July 22, 2008 08:12 PM

Anonymous unions are ok in C++. Anonymous structs however are not. :)

The Microsoft Visual C++ warning for this does mention something along the lines of non-standard extension used: anonymous struct/union. Though it doesn't actually emit this message for anonymous unions.

Splinter of Chaos

239

Author

July 22, 2008 08:58 PM

Those uses of unions look really nice, but I don't see how make it easy to use unless I really did bow down to the idea that I should use sets and gets (so it wouldn't become harder to access the x y and z).

Quote:Original post by ToohrVyk
Quote:Original post by Splinter of Chaos
Because it's not simpler or easier to USE.
vect = normalize( vect ); 
is so much more typing than
vect.normalize();
and doesn't get the point across any better, and doesn't leave me the option of writing a non-member normalize that doesn't alter the data.
How kind of you to give that precise example I was expecting.
std::transform(vectors.begin(), vectors.end(), vectors.begin(), &normalize);

I'm sorry, I have no friken clue what you're doing.

[ EDIT ]
Oh, I get it. Assuming there's an STL something of vectors, this is an example of...well, I don't get what you're trying to prove. Having a copy of normalize() outside the class and have it not modify the class itself has been agreed on, and that's the only point I can see you trying to make.
[ /EDIT ]

Quote:Original post by jpetrie
Quote:
Because it's not simpler or easier to USE.

vect = normalize( vect );

is so much more typing than

vect.normalize();

and doesn't get the point across any better, and doesn't leave me the option of writing a non-member normalize that doesn't alter the data.

Be careful here. As a programmer, keystrokes are trivial, you should not use keystroke count to gate the simplicity or usability of code -- it's roughly akin to judging a book by it's cover; pure superficiality. If four or five characters is really that much of a deciding factor, you might want to consider a new hobby, because you're going to be typing a lot more than that.

I also forgot to mention it was less efficient because non-optimizing compilers (and for all I know, optimizing ones) will be forced to create a copy, the send the data back to the original, then delete the copy when it goes out of scope. And, my point wasn't it made it MORE user-friendly, but it didn't make it LESS.

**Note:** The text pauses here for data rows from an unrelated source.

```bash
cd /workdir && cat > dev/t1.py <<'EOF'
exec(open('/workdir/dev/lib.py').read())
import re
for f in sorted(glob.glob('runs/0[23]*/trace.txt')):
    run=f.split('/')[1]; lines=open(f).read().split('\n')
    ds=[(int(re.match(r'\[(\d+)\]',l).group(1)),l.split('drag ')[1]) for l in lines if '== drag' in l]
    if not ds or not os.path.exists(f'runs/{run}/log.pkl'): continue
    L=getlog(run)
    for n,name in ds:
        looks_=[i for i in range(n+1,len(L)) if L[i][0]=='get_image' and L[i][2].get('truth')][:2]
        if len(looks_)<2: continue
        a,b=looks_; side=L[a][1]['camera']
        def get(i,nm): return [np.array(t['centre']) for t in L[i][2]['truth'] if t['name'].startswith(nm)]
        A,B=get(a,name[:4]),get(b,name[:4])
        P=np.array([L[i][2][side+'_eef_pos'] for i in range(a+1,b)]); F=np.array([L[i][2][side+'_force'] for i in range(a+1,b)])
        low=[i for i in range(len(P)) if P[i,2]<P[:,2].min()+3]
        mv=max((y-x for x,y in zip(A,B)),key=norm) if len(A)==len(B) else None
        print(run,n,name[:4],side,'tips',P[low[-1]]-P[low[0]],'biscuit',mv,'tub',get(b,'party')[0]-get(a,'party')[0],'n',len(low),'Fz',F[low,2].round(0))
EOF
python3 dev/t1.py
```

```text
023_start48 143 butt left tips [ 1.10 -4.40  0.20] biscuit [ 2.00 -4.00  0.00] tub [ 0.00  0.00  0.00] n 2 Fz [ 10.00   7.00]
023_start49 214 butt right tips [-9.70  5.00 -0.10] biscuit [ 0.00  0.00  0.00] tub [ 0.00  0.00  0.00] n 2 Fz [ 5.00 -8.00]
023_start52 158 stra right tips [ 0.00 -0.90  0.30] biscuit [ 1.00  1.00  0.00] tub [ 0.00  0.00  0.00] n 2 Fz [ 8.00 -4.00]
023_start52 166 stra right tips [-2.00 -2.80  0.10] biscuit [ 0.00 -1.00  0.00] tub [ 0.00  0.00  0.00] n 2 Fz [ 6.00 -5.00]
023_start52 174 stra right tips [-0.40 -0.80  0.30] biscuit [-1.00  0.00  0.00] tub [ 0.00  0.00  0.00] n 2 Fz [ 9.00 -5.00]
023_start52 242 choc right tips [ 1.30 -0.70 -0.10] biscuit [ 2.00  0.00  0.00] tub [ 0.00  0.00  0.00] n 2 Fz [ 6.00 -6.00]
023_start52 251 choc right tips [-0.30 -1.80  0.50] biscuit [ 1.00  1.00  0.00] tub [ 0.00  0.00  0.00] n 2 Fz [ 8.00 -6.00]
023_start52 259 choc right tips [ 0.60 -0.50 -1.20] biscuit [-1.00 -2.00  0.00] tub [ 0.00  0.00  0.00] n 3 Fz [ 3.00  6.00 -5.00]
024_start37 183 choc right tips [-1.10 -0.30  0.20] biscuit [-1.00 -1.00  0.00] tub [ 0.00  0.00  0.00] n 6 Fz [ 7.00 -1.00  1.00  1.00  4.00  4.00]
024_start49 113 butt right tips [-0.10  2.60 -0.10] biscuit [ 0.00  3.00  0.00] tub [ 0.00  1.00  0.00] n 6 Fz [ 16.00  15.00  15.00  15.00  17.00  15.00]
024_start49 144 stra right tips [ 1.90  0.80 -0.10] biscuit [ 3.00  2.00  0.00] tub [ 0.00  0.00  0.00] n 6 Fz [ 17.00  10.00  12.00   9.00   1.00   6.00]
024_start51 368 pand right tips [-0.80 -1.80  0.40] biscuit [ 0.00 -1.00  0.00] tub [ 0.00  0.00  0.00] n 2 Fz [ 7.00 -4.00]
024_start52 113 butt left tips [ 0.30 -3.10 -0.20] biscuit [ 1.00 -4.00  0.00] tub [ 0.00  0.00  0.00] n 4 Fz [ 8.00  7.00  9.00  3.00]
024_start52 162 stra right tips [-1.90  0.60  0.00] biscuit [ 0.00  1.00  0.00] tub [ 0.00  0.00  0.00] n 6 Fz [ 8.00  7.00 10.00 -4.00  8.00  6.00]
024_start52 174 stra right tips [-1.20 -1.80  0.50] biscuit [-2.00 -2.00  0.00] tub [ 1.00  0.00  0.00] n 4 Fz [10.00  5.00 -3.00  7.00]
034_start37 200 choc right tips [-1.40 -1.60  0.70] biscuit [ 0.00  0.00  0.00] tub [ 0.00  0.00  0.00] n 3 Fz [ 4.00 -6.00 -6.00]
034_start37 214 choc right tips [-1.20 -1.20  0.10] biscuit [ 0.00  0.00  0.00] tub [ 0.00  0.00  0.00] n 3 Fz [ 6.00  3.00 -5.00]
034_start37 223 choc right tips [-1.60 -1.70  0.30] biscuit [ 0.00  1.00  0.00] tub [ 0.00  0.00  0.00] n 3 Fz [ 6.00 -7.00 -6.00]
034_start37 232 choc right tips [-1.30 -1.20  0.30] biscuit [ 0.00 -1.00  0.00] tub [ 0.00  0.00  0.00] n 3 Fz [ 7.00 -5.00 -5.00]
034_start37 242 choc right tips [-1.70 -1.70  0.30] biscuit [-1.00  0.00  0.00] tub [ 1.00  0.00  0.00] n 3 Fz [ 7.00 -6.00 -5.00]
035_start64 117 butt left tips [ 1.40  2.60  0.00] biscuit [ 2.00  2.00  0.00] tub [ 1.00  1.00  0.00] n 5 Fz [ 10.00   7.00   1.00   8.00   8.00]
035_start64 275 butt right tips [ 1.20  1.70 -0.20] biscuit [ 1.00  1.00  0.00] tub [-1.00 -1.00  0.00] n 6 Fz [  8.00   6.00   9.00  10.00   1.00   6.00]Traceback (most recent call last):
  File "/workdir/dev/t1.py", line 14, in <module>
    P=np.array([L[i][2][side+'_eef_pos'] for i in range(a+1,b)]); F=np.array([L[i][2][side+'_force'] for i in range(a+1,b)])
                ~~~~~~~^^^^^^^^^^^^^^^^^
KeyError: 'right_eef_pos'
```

But, more to the point: I have to add the extra keystrokes to EVERY use and the number I have to add is a function of how long the vector's name is. What if I feel the need to call a vector position? Velocity? In practice, because I was already tired of writing position once, I shortened it to pos. I'd have really been annoyed if I'd made a system where I had to write it twice!

Quote:Original post by jpetrie
However, when you say that the non-member option doesn't give you the option of a non-member, non-modifying version -- that doesn't make sense, since that's exactly what the non-member option is. Did you mean to say something else?

Probably. I was extremely tired when I posted that. I think I meant I can't use the same function name, one that alters the core data and one that doesn't, by having one be a class function and the other being a help function if I make it a point to never have one IN the function.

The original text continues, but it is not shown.